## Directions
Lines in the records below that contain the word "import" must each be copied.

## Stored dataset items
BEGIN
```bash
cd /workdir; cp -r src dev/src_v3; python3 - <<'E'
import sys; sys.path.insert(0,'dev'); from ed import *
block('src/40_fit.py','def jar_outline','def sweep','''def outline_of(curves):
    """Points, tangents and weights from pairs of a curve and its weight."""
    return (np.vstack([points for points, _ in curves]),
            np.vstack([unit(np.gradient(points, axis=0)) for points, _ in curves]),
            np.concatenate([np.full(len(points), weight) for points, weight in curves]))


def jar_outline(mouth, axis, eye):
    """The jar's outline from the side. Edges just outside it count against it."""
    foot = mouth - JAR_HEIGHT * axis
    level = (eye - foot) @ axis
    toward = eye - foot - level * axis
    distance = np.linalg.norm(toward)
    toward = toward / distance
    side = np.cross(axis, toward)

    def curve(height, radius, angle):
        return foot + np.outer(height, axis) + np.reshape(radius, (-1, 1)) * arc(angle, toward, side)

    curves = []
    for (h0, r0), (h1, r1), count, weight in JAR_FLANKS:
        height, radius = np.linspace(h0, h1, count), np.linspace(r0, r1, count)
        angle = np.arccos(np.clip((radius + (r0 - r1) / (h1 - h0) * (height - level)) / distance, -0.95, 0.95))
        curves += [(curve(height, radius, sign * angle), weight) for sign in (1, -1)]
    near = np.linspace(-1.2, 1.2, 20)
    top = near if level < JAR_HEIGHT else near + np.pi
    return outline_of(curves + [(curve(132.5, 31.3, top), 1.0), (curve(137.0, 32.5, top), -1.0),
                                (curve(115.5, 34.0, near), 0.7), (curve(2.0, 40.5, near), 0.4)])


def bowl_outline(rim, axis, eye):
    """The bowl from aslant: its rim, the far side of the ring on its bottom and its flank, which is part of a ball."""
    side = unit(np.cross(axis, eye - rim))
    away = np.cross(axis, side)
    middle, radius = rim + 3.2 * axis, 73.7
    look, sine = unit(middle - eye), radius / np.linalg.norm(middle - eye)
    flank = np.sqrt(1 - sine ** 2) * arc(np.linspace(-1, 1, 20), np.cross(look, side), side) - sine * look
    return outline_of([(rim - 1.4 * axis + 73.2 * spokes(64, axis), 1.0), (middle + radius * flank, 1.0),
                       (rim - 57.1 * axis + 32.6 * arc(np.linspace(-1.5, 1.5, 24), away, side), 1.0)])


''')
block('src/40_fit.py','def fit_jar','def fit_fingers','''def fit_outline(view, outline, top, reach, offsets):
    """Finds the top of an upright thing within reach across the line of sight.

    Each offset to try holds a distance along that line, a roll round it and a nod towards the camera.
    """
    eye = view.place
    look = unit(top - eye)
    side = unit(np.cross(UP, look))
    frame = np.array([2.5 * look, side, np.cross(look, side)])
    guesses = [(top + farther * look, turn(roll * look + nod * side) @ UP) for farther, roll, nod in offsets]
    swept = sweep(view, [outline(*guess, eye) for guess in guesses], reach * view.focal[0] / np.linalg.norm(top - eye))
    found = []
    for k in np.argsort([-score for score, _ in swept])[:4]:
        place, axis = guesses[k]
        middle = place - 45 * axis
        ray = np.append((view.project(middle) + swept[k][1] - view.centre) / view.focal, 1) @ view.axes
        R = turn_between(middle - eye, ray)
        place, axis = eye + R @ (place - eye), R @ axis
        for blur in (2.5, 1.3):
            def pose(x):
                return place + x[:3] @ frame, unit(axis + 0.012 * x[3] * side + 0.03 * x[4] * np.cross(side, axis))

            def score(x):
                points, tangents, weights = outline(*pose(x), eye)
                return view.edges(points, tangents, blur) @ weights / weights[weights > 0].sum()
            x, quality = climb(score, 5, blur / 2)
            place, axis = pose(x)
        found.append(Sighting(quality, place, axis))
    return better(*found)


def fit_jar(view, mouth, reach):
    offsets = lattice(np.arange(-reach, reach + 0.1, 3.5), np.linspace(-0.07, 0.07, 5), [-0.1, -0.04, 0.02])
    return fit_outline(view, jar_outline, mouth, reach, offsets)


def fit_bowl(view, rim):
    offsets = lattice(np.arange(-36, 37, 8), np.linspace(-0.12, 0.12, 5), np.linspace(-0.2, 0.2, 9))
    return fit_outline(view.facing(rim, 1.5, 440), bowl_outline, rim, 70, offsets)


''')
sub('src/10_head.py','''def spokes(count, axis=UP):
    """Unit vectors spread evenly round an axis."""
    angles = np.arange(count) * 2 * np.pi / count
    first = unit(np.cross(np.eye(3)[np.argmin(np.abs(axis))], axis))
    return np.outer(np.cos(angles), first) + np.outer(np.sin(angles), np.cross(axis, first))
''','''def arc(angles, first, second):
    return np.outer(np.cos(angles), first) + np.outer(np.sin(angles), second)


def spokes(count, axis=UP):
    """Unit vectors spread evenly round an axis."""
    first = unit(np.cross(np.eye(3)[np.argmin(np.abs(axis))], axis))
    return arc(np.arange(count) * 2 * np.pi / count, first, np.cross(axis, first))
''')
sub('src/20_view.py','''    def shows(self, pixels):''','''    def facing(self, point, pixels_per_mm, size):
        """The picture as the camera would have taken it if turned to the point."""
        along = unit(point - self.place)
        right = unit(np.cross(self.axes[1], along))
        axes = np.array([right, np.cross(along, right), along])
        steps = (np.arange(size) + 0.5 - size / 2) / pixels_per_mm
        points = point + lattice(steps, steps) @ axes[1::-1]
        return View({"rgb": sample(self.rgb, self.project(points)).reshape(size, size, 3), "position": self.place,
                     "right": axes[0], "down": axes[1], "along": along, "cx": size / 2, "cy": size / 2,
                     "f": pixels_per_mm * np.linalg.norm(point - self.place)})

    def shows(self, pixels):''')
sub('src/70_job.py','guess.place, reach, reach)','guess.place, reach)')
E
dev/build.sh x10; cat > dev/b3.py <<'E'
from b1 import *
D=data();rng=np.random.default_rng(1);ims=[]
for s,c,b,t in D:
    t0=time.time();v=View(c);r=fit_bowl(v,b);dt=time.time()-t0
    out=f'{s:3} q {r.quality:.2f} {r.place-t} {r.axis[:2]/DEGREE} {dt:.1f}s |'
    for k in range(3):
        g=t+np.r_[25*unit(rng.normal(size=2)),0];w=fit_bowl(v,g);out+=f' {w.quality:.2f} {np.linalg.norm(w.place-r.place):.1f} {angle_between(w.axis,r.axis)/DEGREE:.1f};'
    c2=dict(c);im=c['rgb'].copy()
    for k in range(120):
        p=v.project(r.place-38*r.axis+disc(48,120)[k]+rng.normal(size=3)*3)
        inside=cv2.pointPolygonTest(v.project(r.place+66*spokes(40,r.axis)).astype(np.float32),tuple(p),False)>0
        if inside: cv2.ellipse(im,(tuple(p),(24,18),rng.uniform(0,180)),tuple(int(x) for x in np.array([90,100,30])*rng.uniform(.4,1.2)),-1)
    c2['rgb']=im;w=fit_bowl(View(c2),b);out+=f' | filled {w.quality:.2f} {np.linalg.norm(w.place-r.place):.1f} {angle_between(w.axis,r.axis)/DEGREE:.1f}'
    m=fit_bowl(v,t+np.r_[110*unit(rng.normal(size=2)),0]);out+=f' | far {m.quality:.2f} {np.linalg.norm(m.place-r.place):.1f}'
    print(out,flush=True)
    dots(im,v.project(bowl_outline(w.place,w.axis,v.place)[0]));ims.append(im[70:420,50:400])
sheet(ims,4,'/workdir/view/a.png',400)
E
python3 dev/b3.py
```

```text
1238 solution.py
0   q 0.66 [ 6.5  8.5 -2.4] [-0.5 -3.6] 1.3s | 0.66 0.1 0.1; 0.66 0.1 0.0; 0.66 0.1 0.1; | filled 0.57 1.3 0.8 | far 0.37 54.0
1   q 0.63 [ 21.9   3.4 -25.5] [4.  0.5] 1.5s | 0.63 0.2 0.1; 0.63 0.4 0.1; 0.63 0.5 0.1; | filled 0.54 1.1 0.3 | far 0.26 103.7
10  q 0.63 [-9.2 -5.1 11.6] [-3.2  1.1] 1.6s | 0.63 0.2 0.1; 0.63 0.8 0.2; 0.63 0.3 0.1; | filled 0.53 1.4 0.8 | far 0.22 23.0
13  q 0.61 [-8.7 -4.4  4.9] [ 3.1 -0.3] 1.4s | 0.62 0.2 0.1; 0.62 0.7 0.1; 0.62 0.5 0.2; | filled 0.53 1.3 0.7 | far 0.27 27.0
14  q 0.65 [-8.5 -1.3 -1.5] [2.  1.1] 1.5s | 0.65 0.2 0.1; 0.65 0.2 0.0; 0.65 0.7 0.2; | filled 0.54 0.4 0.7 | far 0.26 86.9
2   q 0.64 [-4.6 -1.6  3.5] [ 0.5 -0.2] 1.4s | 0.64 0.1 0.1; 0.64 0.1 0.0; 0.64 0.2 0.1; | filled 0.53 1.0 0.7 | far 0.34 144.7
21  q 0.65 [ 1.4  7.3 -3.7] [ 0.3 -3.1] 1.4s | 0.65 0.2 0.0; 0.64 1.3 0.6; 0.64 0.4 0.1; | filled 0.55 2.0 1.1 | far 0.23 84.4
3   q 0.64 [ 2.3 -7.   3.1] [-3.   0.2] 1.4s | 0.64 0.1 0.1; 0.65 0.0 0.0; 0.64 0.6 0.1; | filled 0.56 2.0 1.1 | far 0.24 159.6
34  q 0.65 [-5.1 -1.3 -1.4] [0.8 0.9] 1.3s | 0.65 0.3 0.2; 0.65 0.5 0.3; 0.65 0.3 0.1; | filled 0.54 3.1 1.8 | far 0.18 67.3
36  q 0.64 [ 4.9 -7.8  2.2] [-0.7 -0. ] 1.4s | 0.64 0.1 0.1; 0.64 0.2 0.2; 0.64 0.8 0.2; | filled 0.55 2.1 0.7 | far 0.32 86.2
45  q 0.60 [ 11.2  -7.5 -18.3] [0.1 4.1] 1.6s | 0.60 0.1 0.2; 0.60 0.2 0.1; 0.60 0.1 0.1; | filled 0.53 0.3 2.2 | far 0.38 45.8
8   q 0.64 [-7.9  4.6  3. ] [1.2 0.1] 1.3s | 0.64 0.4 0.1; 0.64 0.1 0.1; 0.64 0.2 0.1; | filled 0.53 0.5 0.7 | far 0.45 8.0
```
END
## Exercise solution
import sys; sys.path.insert(0,'dev'); from ed import *
from b1 import *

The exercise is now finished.